Das Bundesgericht zieht in Erwägung:
2. Der Beklagte hat das Zeichen "SECCOLINO" nicht als Marke eintragen lassen. Das schliesst indes eine Verletzung von älteren Drittrechten nicht aus, wenn das Zeichen wie im vorliegenden Fall tatsächlich wie eine Marke gebraucht worden ist. Nicht streitig ist die Gleichartigkeit der mit "ESCOLINO" und "SECCOLINO" bezeichneten Waren. Das zweite Zeichen ist trotzdem zulässig, wenn es sich durch wesentliche Merkmale von der Marke

BGE 112 II 362 (364):

der Klägerin unterscheidet (Art. 6 Abs. 1 MSchG). Ob diese Voraussetzung erfüllt ist, hängt vom Gesamteindruck ab, den die streitigen Zeichen insbesondere beim kaufenden Publikum hinterlassen, der jedoch durch einen einzelnen Bestandteil entscheidend beeinflusst werden kann (BGE 102 II 125 E. 2, BGE 101 II 291 f. je mit Hinweisen).
Zwar ist der Wortbestandteil "lino" bei beiden Zeichen identisch. Er hinterlässt jedoch nur einen schwachen Eindruck, da die Endung "lino" häufig vorkommt und schon nach allgemeinem Empfinden keine besondere Kennzeichnungskraft besitzt. Demnach kommt es darauf an, ob sich die wesentlichen Bestandteile "esco" und "secco" hinreichend voneinander unterscheiden. Das ist ohne weiteres zu bejahen. Sowohl der Wortklang als auch das Schriftbild schliessen beim Publikum die Verwechslungsgefahr, der Art. 6 Abs. 1 MSchG begegnen soll, aus. Dazu kommt, dass der Ausdruck "secco" im Italienischen "trocken" bedeutet, was auch in weiten Kreisen der anderen Sprachgebiete bekannt sein dürfte. Demgegenüber ruft der Ausdruck "esco" keinerlei Gedankenverbindung mit der Bedeutung "trocken" hervor; Italienisch sprechende Personen werden allenfalls an das Verb "uscire" (1. Person Singular Präsens) denken.
Hält somit das Zeichen "SECCOLINO" markenrechtlich vor dem Ausdruck "ESCOLINO" stand, werden die Ausführungen der Klägerin gegen den vom Obergericht angenommenen Gemeingutscharakter von "SECCOLINO" gegenstandslos. Ebensowenig braucht der auch im Berufungsverfahren vom Beklagten erhobene Einwand geprüft zu werden, die ältere Marke "ESKOLINE" habe die Nichtigkeit der klägerischen Marke zur Folge.
3. Lässt sich die Verwendung des Ausdrucks "SECCOLINO" für das Trockengerät des Beklagten mangels Verwechselbarkeit mit der Spezialvorschrift von Art. 6 Abs. 1 MSchG vereinbaren, so kann darin grundsätzlich auch kein Verstoss gegen Treu und Glauben im Sinne der allgemeinen Vorschrift des Art. 1 UWG liegen, da nicht auf dem Umweg über das UWG als widerrechtlich bezeichnet werden darf, was nach den Spezialgesetzen des gewerblichen Rechtsschutzes erlaubt ist (BGE 104 II 332 E. 5a).
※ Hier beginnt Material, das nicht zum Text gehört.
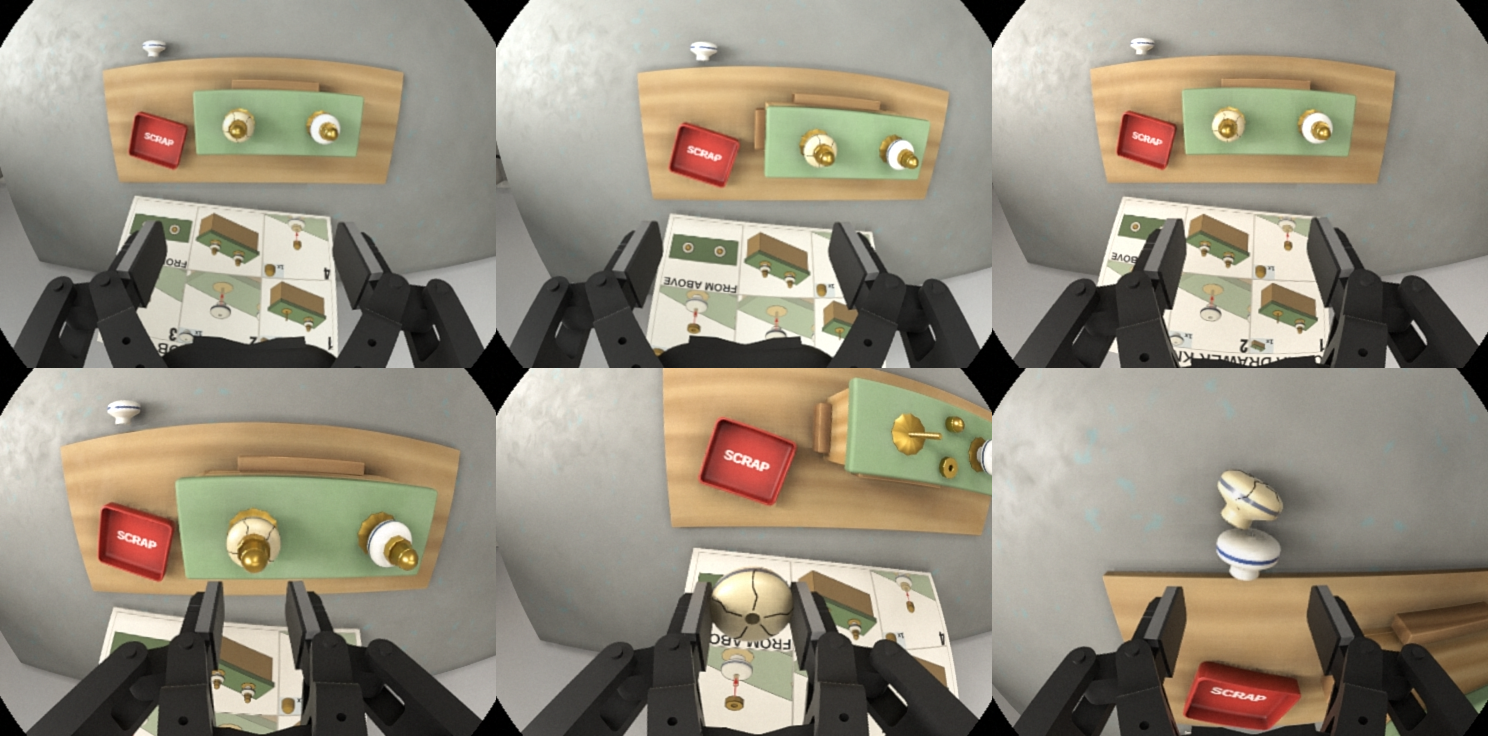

Das gälte grundsätzlich selbst dann, wenn man den Ausdruck "SECCOLINO" als verwechselbare Sachbezeichnung betrachten würde (BGE 80 II 174 E. 1a). Nur ganz besondere Umstände könnten ein spezialrechtlich erlaubtes Verhalten als missbräuchlich im Sinne von Art. 1 UWG erscheinen lassen (BGE 104 II 334 E. 5b, vgl.

BGE 112 II 362 (365):

BGE 90 II 54 /58 E. 4-6). Solche Umstände gehen aus den Feststellungen der Vorinstanz jedoch nicht hervor. Der dem Beklagten vorgeworfene Beweggrund für die Wahl der Kombination ist eine unbewiesene Behauptung.
Demnach erkennt das Bundesgericht:
Die Berufung wird abgewiesen und das Urteil des Obergerichts des Kantons Luzern vom 5. Mai 1986 bestätigt.